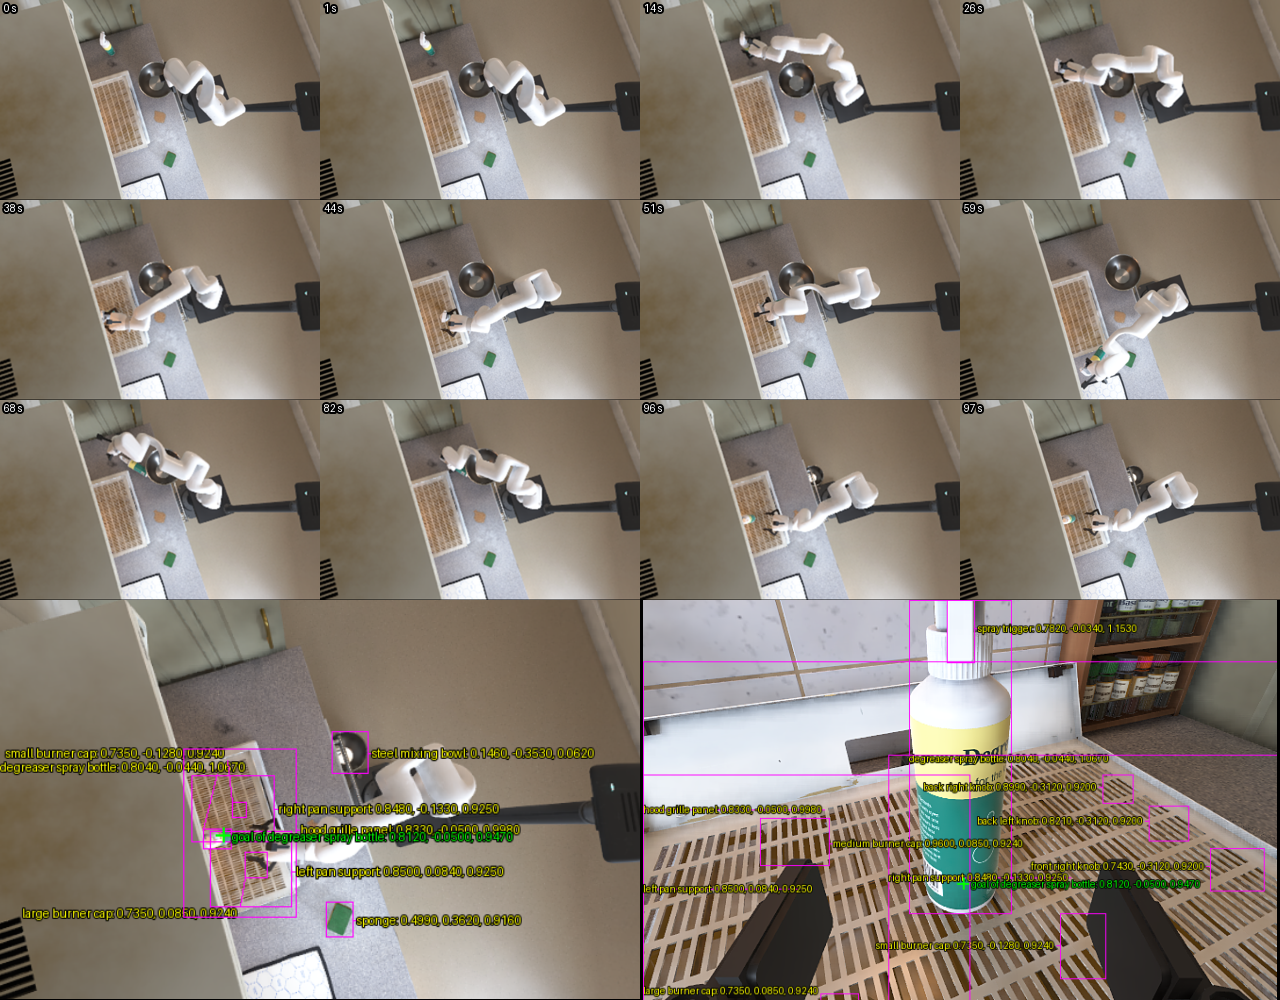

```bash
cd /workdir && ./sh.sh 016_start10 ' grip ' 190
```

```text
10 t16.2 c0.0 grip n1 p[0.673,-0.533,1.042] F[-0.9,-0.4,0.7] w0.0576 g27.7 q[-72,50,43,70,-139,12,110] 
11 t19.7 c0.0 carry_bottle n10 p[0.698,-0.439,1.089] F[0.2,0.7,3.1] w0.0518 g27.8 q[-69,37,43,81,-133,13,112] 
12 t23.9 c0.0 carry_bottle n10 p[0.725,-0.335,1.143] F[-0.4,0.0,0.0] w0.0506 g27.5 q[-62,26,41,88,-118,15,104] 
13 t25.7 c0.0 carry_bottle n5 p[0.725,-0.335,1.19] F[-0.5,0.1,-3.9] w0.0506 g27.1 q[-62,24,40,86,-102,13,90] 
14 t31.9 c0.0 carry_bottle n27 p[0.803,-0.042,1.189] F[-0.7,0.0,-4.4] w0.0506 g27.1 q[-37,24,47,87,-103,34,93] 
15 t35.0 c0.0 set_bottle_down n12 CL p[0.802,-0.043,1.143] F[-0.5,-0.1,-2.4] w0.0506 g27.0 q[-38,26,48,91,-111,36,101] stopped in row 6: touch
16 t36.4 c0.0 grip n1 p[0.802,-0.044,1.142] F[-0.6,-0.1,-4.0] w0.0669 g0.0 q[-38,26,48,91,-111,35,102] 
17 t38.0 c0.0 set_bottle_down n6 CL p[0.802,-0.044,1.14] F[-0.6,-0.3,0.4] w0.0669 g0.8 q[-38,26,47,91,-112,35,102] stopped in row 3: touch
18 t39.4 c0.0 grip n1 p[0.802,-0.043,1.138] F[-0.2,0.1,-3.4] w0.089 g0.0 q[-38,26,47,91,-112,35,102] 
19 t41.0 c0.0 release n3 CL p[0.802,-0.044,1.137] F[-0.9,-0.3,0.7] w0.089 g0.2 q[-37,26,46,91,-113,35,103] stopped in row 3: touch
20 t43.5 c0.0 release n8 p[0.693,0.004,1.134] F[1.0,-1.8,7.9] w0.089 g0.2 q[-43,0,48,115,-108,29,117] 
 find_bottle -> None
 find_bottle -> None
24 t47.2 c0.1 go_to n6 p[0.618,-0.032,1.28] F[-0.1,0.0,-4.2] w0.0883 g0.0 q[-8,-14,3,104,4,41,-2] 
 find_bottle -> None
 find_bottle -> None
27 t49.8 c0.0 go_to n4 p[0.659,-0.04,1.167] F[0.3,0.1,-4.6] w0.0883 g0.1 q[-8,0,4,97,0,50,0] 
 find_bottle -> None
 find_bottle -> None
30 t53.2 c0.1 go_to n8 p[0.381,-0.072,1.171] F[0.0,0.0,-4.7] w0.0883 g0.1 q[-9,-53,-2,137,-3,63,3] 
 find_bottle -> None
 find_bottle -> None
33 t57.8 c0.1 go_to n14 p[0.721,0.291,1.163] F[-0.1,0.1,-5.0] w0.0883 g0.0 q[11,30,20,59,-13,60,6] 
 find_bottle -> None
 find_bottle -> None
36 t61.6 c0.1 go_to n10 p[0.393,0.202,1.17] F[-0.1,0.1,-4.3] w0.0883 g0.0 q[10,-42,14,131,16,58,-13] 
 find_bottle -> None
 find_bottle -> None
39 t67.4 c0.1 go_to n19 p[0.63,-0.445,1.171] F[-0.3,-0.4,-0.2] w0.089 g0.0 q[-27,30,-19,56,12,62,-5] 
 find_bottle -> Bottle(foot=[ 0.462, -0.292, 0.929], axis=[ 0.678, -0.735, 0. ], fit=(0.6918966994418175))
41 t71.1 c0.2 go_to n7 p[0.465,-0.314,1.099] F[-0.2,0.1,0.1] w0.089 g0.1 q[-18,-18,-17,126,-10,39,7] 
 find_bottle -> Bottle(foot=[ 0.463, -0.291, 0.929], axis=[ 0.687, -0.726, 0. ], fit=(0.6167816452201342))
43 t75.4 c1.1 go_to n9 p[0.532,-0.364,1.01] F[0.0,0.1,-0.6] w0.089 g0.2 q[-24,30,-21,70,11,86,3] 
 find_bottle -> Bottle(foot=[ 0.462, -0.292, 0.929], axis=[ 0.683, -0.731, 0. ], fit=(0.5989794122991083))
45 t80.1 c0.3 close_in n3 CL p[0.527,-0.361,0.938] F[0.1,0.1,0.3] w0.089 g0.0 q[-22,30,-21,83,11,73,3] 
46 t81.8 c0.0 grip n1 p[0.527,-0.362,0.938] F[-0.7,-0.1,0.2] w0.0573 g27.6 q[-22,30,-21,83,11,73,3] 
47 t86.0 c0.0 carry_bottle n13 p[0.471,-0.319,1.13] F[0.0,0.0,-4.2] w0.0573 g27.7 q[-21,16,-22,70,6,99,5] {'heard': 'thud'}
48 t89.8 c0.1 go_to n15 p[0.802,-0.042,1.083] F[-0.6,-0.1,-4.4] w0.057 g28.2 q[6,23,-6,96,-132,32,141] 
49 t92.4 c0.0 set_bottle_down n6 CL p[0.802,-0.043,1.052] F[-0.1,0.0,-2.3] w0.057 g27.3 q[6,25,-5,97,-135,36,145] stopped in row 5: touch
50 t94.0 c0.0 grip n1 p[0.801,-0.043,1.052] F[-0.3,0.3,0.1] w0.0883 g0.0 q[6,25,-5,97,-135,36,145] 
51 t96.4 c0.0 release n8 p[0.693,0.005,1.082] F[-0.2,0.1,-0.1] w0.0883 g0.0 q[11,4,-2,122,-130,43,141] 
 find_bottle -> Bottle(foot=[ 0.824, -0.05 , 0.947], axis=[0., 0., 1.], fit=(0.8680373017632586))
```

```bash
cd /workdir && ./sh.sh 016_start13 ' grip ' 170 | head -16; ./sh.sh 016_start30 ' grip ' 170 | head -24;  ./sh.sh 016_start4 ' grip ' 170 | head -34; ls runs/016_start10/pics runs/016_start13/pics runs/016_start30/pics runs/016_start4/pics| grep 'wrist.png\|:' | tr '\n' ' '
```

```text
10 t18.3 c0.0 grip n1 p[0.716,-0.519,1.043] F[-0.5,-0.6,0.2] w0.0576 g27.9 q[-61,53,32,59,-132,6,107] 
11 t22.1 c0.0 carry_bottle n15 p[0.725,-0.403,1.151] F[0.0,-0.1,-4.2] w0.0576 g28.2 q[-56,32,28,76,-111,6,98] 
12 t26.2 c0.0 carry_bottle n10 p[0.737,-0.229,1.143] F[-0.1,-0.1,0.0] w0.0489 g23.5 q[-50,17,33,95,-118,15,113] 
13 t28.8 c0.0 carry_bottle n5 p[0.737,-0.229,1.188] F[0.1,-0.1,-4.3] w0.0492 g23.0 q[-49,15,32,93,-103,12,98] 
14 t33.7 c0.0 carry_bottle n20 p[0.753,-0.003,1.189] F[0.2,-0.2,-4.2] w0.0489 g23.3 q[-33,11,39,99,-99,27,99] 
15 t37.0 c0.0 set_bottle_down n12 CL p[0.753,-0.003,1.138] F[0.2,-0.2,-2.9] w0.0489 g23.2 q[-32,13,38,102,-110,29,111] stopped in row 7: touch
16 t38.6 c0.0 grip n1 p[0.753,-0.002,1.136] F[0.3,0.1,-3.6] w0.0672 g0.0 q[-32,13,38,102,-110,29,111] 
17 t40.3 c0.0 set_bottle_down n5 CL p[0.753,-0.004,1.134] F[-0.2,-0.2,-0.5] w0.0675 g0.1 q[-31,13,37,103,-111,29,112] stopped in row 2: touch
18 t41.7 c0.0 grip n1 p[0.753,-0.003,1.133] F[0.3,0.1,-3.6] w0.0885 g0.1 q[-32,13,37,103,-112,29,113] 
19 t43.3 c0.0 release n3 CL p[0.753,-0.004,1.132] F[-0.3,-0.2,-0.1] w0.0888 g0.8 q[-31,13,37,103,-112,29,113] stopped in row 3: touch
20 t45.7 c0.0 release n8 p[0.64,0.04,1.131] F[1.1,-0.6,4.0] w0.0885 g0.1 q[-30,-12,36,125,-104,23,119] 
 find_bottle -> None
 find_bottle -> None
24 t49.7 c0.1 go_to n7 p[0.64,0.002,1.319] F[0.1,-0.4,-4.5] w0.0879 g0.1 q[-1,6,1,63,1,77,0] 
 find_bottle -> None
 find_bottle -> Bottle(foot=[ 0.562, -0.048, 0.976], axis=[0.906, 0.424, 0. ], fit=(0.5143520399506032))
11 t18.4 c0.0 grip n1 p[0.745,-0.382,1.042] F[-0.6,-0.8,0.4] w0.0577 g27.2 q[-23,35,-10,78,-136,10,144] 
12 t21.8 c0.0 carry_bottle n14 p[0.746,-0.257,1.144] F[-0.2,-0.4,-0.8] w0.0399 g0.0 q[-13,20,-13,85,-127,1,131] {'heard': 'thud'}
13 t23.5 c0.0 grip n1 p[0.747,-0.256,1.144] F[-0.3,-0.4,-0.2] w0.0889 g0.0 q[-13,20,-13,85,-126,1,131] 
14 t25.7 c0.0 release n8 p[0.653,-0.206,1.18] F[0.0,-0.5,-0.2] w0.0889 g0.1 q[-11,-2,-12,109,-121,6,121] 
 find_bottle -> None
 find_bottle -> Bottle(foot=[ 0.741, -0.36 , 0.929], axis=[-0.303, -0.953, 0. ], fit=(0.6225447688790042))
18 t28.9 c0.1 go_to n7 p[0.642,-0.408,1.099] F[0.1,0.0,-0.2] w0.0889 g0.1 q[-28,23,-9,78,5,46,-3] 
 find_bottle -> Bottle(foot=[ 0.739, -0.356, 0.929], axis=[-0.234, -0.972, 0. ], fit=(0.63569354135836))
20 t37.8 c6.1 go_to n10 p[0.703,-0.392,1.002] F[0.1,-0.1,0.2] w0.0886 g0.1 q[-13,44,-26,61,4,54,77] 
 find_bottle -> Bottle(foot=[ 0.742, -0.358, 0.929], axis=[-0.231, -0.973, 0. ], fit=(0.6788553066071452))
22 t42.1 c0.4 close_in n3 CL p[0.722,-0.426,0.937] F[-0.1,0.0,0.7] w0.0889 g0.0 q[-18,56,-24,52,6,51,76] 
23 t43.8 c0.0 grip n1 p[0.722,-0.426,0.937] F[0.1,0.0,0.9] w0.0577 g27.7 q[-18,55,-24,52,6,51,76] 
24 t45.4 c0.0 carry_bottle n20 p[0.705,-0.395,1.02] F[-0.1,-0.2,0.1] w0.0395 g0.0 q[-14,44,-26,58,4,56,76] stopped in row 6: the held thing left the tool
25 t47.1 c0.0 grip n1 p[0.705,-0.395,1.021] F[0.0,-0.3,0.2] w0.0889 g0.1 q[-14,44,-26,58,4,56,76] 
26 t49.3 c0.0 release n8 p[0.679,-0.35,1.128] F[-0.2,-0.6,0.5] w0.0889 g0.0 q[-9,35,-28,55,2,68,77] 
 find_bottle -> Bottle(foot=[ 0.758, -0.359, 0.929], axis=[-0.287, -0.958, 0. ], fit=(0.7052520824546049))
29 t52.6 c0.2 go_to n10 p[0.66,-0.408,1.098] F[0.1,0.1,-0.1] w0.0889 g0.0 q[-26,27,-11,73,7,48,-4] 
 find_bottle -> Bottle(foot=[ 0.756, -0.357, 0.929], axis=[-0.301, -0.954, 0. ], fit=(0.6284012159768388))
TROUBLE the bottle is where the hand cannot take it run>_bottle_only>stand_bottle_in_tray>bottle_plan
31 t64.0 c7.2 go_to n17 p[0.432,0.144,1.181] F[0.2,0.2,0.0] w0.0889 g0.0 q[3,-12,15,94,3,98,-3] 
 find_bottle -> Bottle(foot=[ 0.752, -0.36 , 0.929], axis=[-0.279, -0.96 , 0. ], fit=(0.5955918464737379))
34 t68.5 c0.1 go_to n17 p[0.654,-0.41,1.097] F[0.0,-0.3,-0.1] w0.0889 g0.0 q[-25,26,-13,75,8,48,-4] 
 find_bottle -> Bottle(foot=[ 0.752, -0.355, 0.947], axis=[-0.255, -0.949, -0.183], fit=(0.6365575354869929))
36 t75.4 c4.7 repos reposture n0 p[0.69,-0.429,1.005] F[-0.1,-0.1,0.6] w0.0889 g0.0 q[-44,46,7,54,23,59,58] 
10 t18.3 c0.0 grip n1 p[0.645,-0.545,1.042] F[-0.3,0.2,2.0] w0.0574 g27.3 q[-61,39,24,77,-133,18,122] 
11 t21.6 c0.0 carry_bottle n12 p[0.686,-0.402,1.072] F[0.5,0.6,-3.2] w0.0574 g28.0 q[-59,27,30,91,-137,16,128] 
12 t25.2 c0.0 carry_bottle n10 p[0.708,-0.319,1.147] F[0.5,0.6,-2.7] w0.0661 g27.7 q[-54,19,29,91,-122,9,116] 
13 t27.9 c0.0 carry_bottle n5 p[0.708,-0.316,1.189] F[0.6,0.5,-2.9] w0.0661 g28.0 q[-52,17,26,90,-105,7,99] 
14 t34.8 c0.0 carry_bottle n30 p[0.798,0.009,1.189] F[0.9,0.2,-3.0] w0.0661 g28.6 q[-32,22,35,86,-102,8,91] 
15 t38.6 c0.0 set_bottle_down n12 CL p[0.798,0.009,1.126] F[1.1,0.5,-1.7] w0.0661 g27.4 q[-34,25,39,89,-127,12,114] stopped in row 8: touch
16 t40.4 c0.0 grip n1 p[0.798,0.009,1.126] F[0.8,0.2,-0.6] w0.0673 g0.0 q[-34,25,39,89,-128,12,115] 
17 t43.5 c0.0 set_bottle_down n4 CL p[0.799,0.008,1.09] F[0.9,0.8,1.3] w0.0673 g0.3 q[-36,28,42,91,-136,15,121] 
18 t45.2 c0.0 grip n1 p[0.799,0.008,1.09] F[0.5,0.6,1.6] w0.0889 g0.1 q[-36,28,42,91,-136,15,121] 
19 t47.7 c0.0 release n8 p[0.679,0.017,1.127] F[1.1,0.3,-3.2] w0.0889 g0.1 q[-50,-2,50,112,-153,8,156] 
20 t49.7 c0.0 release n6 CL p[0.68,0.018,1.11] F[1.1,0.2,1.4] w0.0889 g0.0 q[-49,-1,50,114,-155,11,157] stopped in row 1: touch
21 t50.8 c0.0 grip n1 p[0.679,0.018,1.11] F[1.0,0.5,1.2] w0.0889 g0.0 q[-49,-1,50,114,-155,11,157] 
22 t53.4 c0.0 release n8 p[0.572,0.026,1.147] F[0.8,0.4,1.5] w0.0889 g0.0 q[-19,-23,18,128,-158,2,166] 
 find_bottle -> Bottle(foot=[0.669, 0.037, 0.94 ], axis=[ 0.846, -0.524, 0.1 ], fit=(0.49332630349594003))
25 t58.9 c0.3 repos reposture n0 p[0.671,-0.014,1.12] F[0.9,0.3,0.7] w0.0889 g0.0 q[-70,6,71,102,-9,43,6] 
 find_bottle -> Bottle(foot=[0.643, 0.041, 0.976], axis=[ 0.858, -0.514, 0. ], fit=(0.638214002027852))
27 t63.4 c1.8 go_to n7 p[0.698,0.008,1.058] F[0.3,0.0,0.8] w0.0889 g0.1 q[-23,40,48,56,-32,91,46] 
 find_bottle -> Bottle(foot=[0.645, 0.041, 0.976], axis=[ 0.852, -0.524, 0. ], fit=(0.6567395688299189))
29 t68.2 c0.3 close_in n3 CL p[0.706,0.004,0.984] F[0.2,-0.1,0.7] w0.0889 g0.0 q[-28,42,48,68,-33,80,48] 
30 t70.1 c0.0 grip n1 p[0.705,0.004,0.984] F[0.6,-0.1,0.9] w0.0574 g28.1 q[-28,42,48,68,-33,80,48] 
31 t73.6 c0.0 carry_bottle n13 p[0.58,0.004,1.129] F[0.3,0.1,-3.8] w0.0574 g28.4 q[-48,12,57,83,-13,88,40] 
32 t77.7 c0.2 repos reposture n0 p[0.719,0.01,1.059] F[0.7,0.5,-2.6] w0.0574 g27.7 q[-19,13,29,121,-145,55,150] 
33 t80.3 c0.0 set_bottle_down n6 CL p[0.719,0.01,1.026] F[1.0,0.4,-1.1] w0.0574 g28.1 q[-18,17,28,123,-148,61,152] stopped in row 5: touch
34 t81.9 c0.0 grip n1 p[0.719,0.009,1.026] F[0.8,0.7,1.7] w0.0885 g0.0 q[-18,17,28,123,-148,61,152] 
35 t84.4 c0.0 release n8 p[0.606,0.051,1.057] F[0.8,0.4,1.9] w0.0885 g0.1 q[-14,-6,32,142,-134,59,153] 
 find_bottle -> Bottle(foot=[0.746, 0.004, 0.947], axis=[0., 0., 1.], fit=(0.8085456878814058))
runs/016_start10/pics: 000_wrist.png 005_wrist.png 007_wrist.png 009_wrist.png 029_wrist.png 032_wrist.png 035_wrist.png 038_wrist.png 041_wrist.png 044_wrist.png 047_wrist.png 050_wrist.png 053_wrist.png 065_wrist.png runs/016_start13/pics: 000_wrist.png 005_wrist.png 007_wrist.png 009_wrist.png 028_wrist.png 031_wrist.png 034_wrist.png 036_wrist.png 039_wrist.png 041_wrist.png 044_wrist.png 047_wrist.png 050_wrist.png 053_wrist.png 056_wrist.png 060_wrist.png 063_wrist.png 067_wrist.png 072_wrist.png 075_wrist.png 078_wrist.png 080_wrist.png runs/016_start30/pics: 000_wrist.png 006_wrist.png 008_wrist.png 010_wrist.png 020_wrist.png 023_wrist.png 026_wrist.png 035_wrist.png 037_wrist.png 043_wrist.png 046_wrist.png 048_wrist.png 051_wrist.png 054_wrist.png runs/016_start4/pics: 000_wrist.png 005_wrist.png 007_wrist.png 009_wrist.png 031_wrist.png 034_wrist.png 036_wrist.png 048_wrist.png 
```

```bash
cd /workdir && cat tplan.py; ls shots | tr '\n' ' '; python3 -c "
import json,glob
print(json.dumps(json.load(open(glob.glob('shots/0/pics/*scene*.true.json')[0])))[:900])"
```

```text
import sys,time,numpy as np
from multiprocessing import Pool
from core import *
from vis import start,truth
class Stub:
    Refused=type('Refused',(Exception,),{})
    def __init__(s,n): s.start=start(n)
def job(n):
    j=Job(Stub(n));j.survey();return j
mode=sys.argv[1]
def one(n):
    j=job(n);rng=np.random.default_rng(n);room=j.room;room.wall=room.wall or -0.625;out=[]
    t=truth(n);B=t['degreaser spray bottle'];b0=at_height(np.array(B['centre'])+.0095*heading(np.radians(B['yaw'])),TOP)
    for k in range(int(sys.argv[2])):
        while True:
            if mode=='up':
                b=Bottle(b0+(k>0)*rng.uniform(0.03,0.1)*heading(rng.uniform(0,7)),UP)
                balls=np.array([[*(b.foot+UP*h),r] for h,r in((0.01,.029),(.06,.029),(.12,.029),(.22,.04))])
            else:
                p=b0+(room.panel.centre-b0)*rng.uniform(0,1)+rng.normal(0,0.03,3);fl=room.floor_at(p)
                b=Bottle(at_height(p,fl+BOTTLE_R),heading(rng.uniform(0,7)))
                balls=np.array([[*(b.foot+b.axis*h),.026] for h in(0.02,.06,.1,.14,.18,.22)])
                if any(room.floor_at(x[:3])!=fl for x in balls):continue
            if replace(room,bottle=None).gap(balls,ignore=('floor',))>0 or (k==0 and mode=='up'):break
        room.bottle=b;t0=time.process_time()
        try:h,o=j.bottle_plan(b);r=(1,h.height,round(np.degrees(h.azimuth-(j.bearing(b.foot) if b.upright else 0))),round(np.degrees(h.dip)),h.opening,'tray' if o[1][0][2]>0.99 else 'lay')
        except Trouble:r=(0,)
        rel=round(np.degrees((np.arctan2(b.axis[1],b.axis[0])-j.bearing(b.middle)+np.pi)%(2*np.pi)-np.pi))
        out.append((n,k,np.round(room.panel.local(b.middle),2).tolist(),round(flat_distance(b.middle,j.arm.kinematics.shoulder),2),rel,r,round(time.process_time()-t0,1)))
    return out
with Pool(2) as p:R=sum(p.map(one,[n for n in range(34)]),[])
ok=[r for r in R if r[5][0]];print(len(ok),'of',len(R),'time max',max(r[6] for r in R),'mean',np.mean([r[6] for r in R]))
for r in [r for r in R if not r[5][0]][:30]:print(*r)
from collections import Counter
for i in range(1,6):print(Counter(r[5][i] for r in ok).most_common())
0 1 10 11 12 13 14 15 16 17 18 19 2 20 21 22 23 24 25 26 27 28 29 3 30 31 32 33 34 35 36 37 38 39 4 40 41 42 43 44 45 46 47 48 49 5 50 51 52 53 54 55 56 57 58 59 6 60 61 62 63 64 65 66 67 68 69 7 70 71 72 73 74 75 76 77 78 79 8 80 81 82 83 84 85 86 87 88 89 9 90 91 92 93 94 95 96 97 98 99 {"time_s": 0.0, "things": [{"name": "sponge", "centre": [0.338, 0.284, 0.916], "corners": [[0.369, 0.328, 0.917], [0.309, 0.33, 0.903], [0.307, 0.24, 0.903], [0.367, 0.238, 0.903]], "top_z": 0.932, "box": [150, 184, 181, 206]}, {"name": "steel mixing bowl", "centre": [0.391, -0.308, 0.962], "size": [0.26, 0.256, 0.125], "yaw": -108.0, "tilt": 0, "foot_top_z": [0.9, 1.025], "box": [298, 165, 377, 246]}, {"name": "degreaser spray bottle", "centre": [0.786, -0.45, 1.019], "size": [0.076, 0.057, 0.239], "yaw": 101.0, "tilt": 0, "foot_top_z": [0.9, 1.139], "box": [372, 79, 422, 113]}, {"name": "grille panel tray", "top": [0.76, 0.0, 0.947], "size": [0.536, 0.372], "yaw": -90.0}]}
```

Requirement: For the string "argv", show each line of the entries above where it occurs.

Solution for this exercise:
mode=sys.argv[1]
    for k in range(int(sys.argv[2])):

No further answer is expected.